Desde que mi tía Ciria y mi tío Santiago comenzaron a vivir juntos tuvieron sirvientes en su casa. Uno de ellos fue un hombre moreno, delgado, de quizá 1.50 cm de estatura. Su cara tenía cierta similitud a la de Benito Juaréz, incluso llevaba el mismo peinado. Usaba unos tenis azul marino, baratos, de la marca panam (lo recuerdo porque mi padre, siglos atrás, calzaba los mismos). Y cada vez que aparecía por la casa llevaba el mismo traje verde, aquel que lucía varias remendadas (he olvidado su nombre, tal vez también se llamaba Benito).
Don Benito (me dijeron que tenía 50 años de edad, sin embargo su cabellera era totalmente negra) era una persona lenta en movimientos, pero siempre diligente. Le gustaba conversar y su simpatía llenaba de color la habitación.
En las mañanas, en esa casa grande que de pronto se redujo, sólo estaba mi tío Santiago, Don Benito y yo. Y cuando el primero, que es dentista, no tenía pacientes iba a la cocina a comer algo. Don Benito barría, trapeaba, lavaba los trastes y cuando ambos personajes se reunían resultaban ser una gran pareja cómica. Sus temas de conversación eran tan chuscos que yo no evitaba reír.
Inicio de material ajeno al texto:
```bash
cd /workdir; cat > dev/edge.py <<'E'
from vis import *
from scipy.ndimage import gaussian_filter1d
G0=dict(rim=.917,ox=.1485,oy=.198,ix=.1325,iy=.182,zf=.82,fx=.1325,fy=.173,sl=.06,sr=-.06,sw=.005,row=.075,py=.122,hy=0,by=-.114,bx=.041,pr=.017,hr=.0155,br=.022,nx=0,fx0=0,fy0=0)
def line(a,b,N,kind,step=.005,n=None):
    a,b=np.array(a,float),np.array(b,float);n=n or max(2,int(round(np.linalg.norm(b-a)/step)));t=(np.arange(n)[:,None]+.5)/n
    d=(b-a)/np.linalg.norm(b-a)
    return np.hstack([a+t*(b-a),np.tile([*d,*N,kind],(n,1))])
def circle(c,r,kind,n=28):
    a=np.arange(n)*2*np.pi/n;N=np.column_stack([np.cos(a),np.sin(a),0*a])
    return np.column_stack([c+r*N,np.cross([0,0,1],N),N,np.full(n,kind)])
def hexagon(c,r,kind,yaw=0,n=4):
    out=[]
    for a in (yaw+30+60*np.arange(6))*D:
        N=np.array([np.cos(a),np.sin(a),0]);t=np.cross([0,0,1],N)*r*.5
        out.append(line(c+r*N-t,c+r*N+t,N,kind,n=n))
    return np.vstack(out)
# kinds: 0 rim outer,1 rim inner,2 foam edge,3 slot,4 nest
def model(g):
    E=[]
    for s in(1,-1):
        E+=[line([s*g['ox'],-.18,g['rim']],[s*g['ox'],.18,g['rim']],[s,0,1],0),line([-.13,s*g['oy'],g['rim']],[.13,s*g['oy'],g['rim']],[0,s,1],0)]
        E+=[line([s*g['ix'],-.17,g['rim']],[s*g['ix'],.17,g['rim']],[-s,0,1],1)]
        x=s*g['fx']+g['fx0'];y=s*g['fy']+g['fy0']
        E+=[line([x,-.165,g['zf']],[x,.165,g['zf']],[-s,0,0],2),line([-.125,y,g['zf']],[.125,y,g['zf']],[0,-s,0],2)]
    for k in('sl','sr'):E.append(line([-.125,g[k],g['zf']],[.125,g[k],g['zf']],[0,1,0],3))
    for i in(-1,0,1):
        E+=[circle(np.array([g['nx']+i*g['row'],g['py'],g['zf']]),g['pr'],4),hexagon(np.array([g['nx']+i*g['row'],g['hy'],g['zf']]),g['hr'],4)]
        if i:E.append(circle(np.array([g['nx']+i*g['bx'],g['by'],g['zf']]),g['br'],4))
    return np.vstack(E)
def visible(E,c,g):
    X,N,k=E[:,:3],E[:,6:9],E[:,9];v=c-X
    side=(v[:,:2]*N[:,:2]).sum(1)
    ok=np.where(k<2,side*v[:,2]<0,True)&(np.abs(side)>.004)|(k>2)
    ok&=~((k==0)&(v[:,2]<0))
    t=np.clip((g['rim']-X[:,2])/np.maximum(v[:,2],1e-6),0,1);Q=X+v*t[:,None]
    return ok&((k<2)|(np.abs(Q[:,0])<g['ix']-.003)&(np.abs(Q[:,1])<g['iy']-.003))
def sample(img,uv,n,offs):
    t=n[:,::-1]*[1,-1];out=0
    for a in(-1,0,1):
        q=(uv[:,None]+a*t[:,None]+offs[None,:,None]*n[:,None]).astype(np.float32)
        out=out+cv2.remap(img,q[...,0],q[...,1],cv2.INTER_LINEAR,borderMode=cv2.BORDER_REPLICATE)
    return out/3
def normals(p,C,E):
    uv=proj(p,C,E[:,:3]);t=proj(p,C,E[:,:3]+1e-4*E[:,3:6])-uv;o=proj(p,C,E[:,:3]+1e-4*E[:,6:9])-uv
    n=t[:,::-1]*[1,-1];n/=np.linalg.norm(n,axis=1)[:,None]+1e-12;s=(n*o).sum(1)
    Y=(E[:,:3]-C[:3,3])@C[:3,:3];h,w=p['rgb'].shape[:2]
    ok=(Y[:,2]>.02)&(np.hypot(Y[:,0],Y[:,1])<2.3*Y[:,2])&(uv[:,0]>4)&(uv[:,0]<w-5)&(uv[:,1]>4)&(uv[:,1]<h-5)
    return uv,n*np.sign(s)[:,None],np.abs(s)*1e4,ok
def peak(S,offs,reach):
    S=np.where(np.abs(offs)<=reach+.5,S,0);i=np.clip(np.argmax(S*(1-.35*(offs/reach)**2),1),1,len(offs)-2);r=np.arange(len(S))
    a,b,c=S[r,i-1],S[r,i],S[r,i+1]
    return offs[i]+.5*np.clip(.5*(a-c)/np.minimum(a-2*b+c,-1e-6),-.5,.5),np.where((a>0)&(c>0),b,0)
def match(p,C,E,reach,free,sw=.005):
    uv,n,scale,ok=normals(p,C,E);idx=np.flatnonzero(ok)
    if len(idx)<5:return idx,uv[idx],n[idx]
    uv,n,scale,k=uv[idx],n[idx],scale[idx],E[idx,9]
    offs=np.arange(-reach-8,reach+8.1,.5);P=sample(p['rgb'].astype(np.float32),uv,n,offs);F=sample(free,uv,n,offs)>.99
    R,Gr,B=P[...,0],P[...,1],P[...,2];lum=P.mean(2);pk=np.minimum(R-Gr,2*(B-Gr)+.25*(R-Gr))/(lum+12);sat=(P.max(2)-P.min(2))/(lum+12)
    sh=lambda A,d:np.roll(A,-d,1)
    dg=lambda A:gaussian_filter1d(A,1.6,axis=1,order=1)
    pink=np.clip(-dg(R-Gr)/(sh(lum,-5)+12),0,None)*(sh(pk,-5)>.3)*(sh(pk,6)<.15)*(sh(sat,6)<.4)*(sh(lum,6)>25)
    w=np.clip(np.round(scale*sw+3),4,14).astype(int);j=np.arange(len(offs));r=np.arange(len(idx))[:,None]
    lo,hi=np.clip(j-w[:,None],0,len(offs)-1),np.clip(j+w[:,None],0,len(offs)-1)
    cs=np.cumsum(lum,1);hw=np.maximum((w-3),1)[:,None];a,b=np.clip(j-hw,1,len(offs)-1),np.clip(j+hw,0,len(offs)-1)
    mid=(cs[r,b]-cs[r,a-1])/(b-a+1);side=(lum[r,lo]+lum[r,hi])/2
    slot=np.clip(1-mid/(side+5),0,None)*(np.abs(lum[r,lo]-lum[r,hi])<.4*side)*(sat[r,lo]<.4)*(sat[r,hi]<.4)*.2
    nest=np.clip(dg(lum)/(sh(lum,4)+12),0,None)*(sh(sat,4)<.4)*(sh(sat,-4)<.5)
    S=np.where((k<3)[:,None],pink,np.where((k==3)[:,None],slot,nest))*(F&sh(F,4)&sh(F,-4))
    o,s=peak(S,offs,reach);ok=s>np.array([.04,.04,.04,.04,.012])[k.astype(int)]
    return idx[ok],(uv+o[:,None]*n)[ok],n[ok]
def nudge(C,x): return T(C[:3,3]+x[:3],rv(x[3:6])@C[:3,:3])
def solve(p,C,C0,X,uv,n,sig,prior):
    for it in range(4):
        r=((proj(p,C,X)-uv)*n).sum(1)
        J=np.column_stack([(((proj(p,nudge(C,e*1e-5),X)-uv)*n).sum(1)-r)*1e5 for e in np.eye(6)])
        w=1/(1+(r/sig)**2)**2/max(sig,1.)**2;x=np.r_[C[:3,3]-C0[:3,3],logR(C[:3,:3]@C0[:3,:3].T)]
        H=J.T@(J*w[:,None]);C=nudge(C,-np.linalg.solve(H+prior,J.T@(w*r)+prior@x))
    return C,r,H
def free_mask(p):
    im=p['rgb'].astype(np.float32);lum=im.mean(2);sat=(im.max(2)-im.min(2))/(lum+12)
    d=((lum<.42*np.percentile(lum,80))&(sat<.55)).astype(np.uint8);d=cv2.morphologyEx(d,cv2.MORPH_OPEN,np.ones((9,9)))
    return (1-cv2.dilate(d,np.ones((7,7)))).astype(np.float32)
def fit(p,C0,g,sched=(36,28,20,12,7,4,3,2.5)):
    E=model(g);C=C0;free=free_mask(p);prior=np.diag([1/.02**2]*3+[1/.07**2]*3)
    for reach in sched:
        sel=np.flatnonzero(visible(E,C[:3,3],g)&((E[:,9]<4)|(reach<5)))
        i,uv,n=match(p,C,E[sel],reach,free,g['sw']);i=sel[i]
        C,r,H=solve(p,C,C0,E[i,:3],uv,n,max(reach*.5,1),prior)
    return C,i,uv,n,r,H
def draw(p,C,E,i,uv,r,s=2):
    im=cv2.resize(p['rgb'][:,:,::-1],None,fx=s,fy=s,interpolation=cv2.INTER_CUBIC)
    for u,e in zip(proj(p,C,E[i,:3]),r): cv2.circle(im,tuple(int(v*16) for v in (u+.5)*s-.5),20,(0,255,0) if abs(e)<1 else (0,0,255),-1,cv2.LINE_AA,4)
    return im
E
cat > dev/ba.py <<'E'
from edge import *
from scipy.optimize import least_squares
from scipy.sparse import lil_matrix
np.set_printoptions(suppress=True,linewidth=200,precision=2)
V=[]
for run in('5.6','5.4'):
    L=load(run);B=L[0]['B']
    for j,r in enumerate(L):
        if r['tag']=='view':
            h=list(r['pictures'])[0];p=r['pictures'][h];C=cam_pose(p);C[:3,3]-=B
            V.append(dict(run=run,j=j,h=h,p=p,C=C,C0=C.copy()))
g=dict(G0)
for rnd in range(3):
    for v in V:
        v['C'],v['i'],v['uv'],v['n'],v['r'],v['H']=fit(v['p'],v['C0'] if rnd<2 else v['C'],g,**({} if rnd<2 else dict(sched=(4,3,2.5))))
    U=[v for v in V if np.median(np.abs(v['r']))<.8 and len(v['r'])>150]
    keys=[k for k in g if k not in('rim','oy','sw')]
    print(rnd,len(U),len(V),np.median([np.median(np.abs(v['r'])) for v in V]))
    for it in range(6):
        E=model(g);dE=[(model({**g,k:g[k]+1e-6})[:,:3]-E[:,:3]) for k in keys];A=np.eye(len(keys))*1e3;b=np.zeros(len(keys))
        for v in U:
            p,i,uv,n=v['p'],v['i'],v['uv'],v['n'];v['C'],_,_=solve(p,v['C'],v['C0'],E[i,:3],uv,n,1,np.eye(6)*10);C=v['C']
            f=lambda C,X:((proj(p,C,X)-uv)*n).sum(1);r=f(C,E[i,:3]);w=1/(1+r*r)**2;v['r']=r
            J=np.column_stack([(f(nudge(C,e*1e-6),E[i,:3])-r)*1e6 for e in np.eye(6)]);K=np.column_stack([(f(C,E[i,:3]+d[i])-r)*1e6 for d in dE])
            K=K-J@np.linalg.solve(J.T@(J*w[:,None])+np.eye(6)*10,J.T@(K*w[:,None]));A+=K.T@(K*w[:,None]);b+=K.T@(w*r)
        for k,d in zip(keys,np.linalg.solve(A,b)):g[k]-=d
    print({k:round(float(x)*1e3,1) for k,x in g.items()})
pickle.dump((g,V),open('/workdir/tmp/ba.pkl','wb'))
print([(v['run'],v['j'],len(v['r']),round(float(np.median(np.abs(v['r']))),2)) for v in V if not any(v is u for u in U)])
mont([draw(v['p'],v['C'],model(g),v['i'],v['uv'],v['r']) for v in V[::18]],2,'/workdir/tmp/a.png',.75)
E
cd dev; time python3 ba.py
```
Pasaban de la trascendencia al absurdo con una gracia sin parangón: me gustaba verlos juntos...
Al regresar a clases después de las vacaciones de fin de año entendí que la preparatoria pronto estaría cerrada para mí. Un ciclo que concluye y tantas personas que dejaría de ver para siempre (y otras, las más preciadas, desaparecerían poco a poco como huellas en una playa).
Una tarde de sábado, cuando estaba solo en casa, la melancolía hizo estragos en mi mente. Me obligó a ir al consultorio de mi tío, abrir con una llave que sólo el dueño debía tener y sacar de un cajón del escritorio una cámara que reproducía las fotos al instante (aquellas que no necesitan un cuarto oscuro o una computadora para el revelado). La tomé sin permiso y varias tardes asistí a la escuela con ella, pero pocas veces me animé a sacar fotos. En las 10 fotos que tengo mis amigos aparecen sacando la lengua o haciendo groserías (no salgo en ninguna: pocas fotos hay de mi persona porque yo soy un misterio; y si aparezco lo hago en una esquina, atrás de alguien o muestro mi espalda).
Pensando devolver esa cámara al lugar donde pertenecía hasta que concluyera el año escolar, mi desición resultaría violenta.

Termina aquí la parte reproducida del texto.